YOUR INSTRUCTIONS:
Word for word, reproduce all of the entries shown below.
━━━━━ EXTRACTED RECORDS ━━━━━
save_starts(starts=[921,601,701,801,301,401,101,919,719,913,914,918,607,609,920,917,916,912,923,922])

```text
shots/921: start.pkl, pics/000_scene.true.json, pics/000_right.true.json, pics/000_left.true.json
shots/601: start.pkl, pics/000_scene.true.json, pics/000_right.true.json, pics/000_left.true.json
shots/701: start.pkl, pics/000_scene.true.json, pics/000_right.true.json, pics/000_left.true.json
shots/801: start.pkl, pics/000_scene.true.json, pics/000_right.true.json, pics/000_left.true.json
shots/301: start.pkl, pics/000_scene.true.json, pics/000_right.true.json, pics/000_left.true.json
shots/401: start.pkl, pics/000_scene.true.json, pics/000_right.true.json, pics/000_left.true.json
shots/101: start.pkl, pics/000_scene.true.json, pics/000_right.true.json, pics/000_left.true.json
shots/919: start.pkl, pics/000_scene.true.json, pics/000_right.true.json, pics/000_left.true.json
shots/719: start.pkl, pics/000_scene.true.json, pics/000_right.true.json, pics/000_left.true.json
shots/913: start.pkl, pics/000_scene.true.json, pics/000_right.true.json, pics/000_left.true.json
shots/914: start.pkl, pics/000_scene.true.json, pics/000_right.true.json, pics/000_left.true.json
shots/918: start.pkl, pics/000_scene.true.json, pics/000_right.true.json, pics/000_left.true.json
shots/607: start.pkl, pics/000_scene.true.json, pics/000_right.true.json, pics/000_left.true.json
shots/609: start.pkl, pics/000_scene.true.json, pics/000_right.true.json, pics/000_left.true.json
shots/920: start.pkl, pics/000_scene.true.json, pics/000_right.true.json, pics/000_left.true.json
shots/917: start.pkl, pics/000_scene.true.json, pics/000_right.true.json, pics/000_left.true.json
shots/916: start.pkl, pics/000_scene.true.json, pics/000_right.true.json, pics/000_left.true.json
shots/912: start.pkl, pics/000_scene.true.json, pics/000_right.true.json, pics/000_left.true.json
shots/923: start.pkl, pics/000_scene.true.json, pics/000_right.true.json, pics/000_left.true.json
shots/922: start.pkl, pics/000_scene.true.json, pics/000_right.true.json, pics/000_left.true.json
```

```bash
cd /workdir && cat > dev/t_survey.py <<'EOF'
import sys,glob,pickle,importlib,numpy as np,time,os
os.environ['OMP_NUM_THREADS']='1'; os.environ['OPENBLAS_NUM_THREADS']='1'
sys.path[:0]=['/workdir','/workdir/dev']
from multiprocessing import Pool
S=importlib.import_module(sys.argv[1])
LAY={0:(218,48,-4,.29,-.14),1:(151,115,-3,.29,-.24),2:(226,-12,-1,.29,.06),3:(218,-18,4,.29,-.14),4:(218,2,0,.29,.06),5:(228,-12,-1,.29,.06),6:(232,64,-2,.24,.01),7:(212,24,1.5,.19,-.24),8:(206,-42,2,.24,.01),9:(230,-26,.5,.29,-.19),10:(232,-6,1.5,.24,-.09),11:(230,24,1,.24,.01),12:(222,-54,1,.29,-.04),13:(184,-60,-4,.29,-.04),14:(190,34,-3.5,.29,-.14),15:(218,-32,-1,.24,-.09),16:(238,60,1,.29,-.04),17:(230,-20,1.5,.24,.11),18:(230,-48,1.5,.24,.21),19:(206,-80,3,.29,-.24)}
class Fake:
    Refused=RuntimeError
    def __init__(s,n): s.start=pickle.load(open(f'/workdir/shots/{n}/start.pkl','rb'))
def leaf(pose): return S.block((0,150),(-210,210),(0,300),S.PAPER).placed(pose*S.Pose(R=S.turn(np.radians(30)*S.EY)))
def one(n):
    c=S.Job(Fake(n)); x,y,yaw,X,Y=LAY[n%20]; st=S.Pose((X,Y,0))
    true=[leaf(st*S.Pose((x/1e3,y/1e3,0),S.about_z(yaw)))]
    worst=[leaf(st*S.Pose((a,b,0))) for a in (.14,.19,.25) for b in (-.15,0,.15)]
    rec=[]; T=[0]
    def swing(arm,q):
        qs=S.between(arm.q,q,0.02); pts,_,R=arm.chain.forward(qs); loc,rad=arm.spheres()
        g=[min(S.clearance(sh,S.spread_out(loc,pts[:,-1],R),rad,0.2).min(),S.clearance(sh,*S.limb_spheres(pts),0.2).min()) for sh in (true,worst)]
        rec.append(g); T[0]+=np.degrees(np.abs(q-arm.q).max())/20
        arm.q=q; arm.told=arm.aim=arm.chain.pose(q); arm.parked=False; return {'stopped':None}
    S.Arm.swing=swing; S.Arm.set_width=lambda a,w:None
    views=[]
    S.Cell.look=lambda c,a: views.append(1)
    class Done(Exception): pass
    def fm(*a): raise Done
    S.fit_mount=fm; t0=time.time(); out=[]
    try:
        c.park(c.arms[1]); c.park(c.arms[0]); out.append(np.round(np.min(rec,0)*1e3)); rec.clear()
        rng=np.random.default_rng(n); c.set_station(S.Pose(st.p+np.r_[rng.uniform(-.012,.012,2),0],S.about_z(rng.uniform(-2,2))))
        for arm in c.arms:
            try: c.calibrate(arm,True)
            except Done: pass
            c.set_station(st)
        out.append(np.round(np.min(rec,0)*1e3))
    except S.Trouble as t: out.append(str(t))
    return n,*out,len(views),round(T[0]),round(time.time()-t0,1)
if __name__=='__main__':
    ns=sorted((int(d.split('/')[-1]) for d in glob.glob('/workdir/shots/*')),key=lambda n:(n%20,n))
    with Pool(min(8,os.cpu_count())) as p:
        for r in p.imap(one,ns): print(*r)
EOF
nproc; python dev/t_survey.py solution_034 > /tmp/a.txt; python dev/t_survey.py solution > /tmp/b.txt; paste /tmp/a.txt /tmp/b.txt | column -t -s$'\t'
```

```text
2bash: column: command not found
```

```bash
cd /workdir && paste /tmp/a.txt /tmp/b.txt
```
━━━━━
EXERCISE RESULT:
save_starts(starts=[921,601,701,801,301,401,101,919,719,913,914,918,607,609,920,917,916,912,923,922])

```text
shots/921: start.pkl, pics/000_scene.true.json, pics/000_right.true.json, pics/000_left.true.json
shots/601: start.pkl, pics/000_scene.true.json, pics/000_right.true.json, pics/000_left.true.json
shots/701: start.pkl, pics/000_scene.true.json, pics/000_right.true.json, pics/000_left.true.json
shots/801: start.pkl, pics/000_scene.true.json, pics/000_right.true.json, pics/000_left.true.json
shots/301: start.pkl, pics/000_scene.true.json, pics/000_right.true.json, pics/000_left.true.json
shots/401: start.pkl, pics/000_scene.true.json, pics/000_right.true.json, pics/000_left.true.json
shots/101: start.pkl, pics/000_scene.true.json, pics/000_right.true.json, pics/000_left.true.json
shots/919: start.pkl, pics/000_scene.true.json, pics/000_right.true.json, pics/000_left.true.json
shots/719: start.pkl, pics/000_scene.true.json, pics/000_right.true.json, pics/000_left.true.json
shots/913: start.pkl, pics/000_scene.true.json, pics/000_right.true.json, pics/000_left.true.json
shots/914: start.pkl, pics/000_scene.true.json, pics/000_right.true.json, pics/000_left.true.json
shots/918: start.pkl, pics/000_scene.true.json, pics/000_right.true.json, pics/000_left.true.json
shots/607: start.pkl, pics/000_scene.true.json, pics/000_right.true.json, pics/000_left.true.json
shots/609: start.pkl, pics/000_scene.true.json, pics/000_right.true.json, pics/000_left.true.json
shots/920: start.pkl, pics/000_scene.true.json, pics/000_right.true.json, pics/000_left.true.json
shots/917: start.pkl, pics/000_scene.true.json, pics/000_right.true.json, pics/000_left.true.json
shots/916: start.pkl, pics/000_scene.true.json, pics/000_right.true.json, pics/000_left.true.json
shots/912: start.pkl, pics/000_scene.true.json, pics/000_right.true.json, pics/000_left.true.json
shots/923: start.pkl, pics/000_scene.true.json, pics/000_right.true.json, pics/000_left.true.json
shots/922: start.pkl, pics/000_scene.true.json, pics/000_right.true.json, pics/000_left.true.json
```

```bash
cd /workdir && cat > dev/t_survey.py <<'EOF'
import sys,glob,pickle,importlib,numpy as np,time,os
os.environ['OMP_NUM_THREADS']='1'; os.environ['OPENBLAS_NUM_THREADS']='1'
sys.path[:0]=['/workdir','/workdir/dev']
from multiprocessing import Pool
S=importlib.import_module(sys.argv[1])
LAY={0:(218,48,-4,.29,-.14),1:(151,115,-3,.29,-.24),2:(226,-12,-1,.29,.06),3:(218,-18,4,.29,-.14),4:(218,2,0,.29,.06),5:(228,-12,-1,.29,.06),6:(232,64,-2,.24,.01),7:(212,24,1.5,.19,-.24),8:(206,-42,2,.24,.01),9:(230,-26,.5,.29,-.19),10:(232,-6,1.5,.24,-.09),11:(230,24,1,.24,.01),12:(222,-54,1,.29,-.04),13:(184,-60,-4,.29,-.04),14:(190,34,-3.5,.29,-.14),15:(218,-32,-1,.24,-.09),16:(238,60,1,.29,-.04),17:(230,-20,1.5,.24,.11),18:(230,-48,1.5,.24,.21),19:(206,-80,3,.29,-.24)}
class Fake:
    Refused=RuntimeError
    def __init__(s,n): s.start=pickle.load(open(f'/workdir/shots/{n}/start.pkl','rb'))
def leaf(pose): return S.block((0,150),(-210,210),(0,300),S.PAPER).placed(pose*S.Pose(R=S.turn(np.radians(30)*S.EY)))
def one(n):
    c=S.Job(Fake(n)); x,y,yaw,X,Y=LAY[n%20]; st=S.Pose((X,Y,0))
    true=[leaf(st*S.Pose((x/1e3,y/1e3,0),S.about_z(yaw)))]
    worst=[leaf(st*S.Pose((a,b,0))) for a in (.14,.19,.25) for b in (-.15,0,.15)]
    rec=[]; T=[0]
    def swing(arm,q):
        qs=S.between(arm.q,q,0.02); pts,_,R=arm.chain.forward(qs); loc,rad=arm.spheres()
        g=[min(S.clearance(sh,S.spread_out(loc,pts[:,-1],R),rad,0.2).min(),S.clearance(sh,*S.limb_spheres(pts),0.2).min()) for sh in (true,worst)]
        rec.append(g); T[0]+=np.degrees(np.abs(q-arm.q).max())/20
        arm.q=q; arm.told=arm.aim=arm.chain.pose(q); arm.parked=False; return {'stopped':None}
    S.Arm.swing=swing; S.Arm.set_width=lambda a,w:None
    views=[]
    S.Cell.look=lambda c,a: views.append(1)
    class Done(Exception): pass
    def fm(*a): raise Done
    S.fit_mount=fm; t0=time.time(); out=[]
    try:
        c.park(c.arms[1]); c.park(c.arms[0]); out.append(np.round(np.min(rec,0)*1e3)); rec.clear()
        rng=np.random.default_rng(n); c.set_station(S.Pose(st.p+np.r_[rng.uniform(-.012,.012,2),0],S.about_z(rng.uniform(-2,2))))
        for arm in c.arms:
            try: c.calibrate(arm,True)
            except Done: pass
            c.set_station(st)
        out.append(np.round(np.min(rec,0)*1e3))
    except S.Trouble as t: out.append(str(t))
    return n,*out,len(views),round(T[0]),round(time.time()-t0,1)
if __name__=='__main__':
    ns=sorted((int(d.split('/')[-1]) for d in glob.glob('/workdir/shots/*')),key=lambda n:(n%20,n))
    with Pool(min(8,os.cpu_count())) as p:
        for r in p.imap(one,ns): print(*r)
EOF
nproc; python dev/t_survey.py solution_034 > /tmp/a.txt; python dev/t_survey.py solution > /tmp/b.txt; paste /tmp/a.txt /tmp/b.txt | column -t -s$'\t'
```

```text
2bash: column: command not found
```

```bash
cd /workdir && paste /tmp/a.txt /tmp/b.txt
```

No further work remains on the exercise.